Maybe the corruption trial of former state legislator Rep. Vic Kohring (R-AK) is really a call for healthcare reform. Kohring learned the age-old HMO lesson (never, ever go out of network) the hard way and ended up begging Veco executives for cash when faced with collection agency calls.
Kohring says a spinal surgery in 2002 at the Mayo Clinic, which wasn't on his health plan's preferred provider list, set him back thousands of dollars. One credit card still had a $17,000 balance in March 2006. With collection agencies harassing him and his house, worth about $100,000, not selling, he approached Veco executives Bill Allen and Rick Smith with an idea. He would lobby other state lawmakers to support a piece of pipeline legislation in exchange for some cash. He never received the $17,000.

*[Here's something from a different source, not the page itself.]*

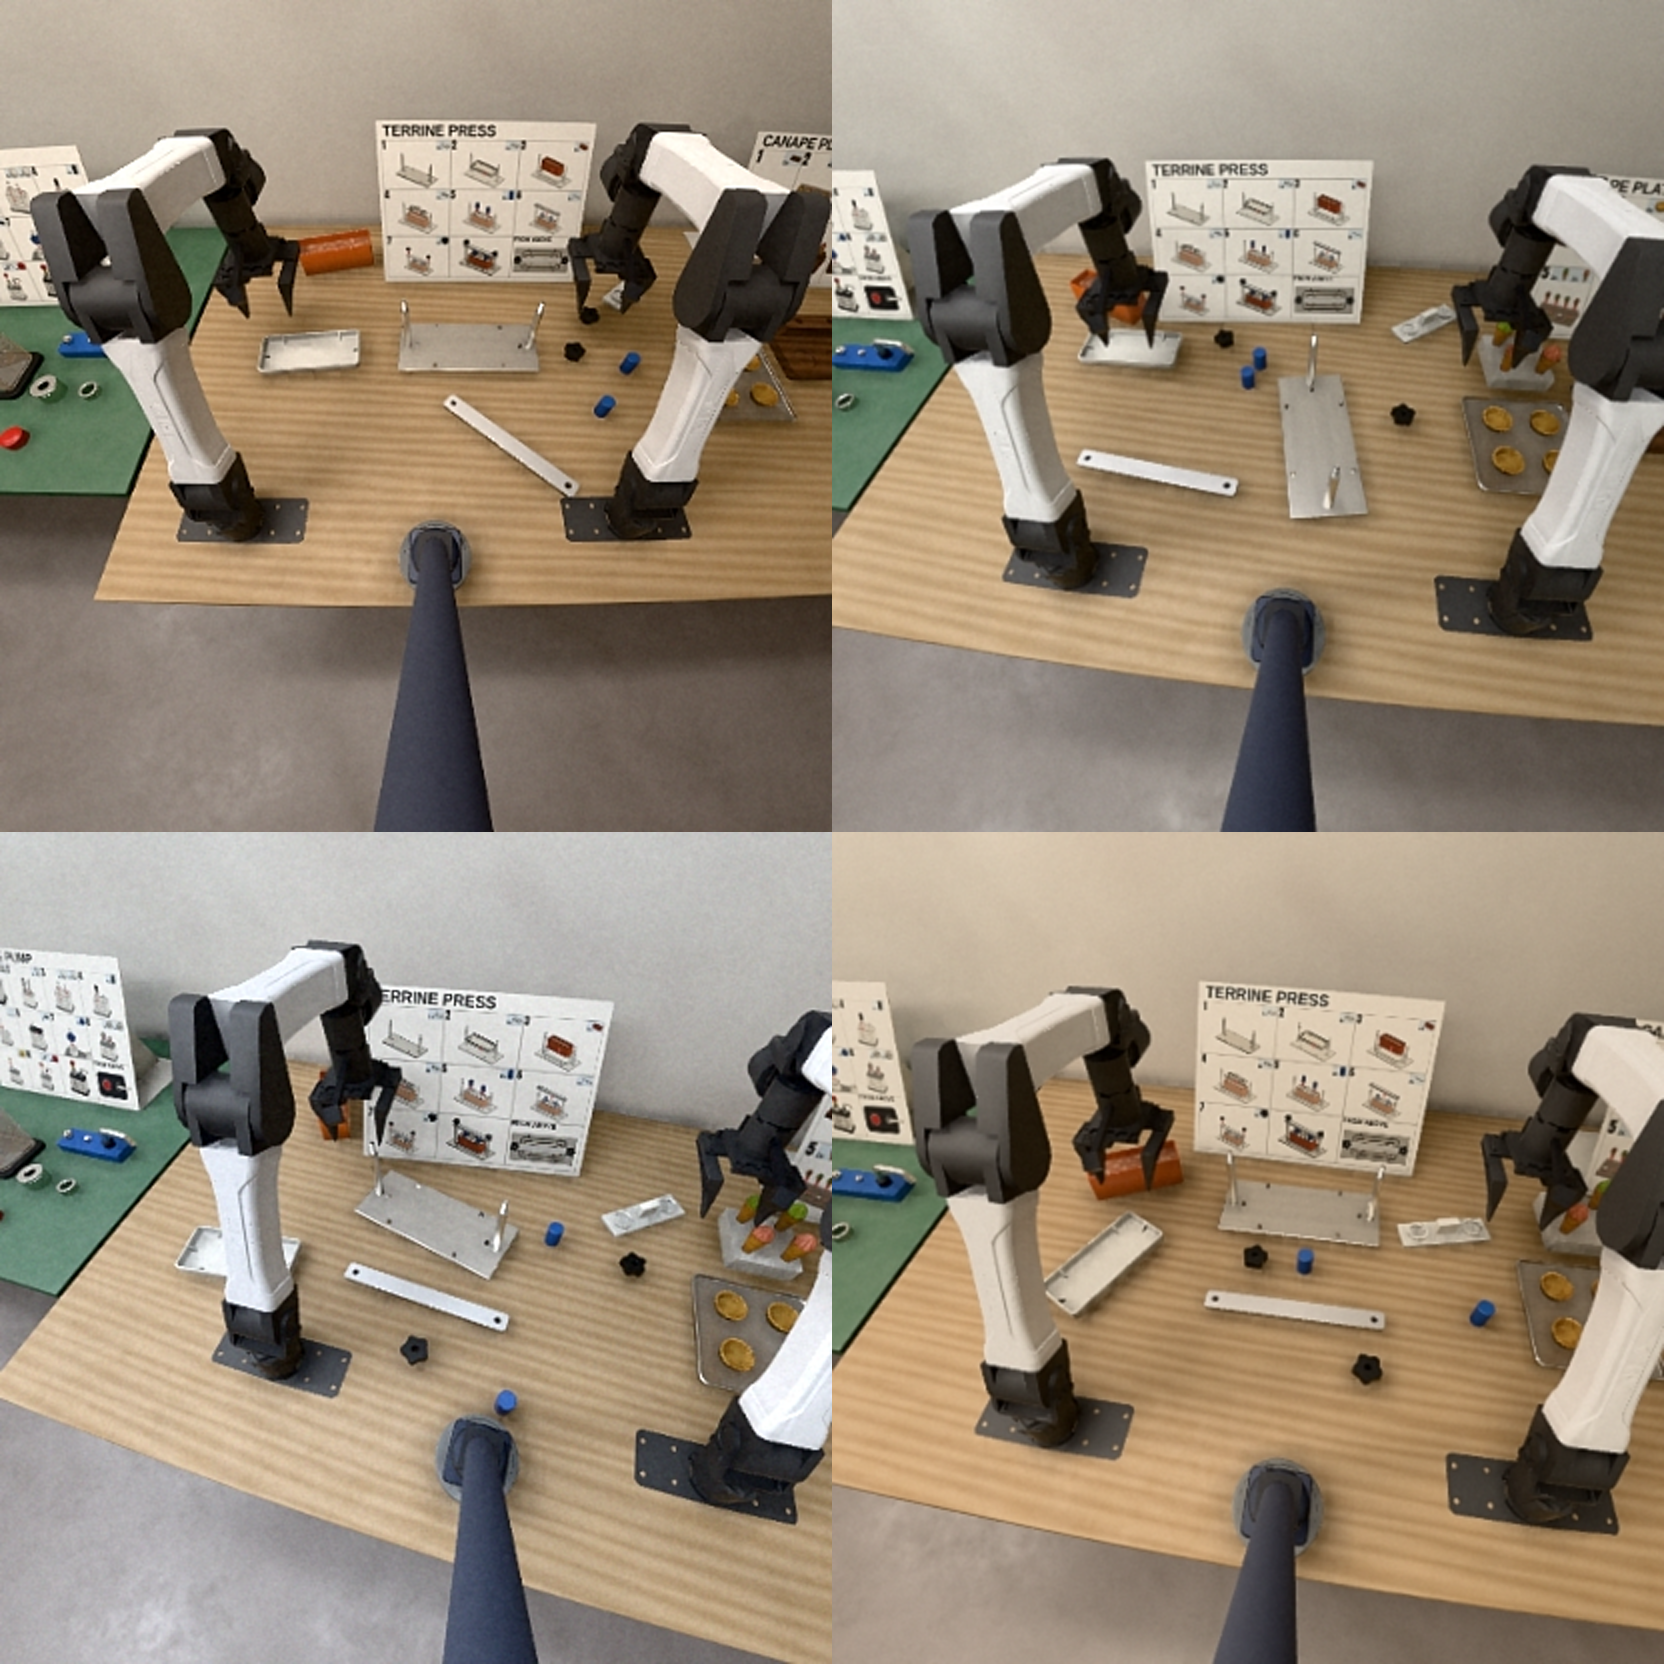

Kohring's lawyer has argued prosecutor's nabbed his small fish client when they should have been pursuing the big fish: Sen. Ted Stevens (R-AK) and former state Senate President Ben Stevens. The lawyer, Wayne Anthony Ross, wrote in a letter to federal prosecutors: "You dun got the wrong man." Father and son Stevens, who are both under investigation for their connection to Veco, have not been officially accused of wrongdoing (yet), but Kohring is charged with accepting $2,600 in cash and lining up a Veco summer internship for his nephew worth $3,000.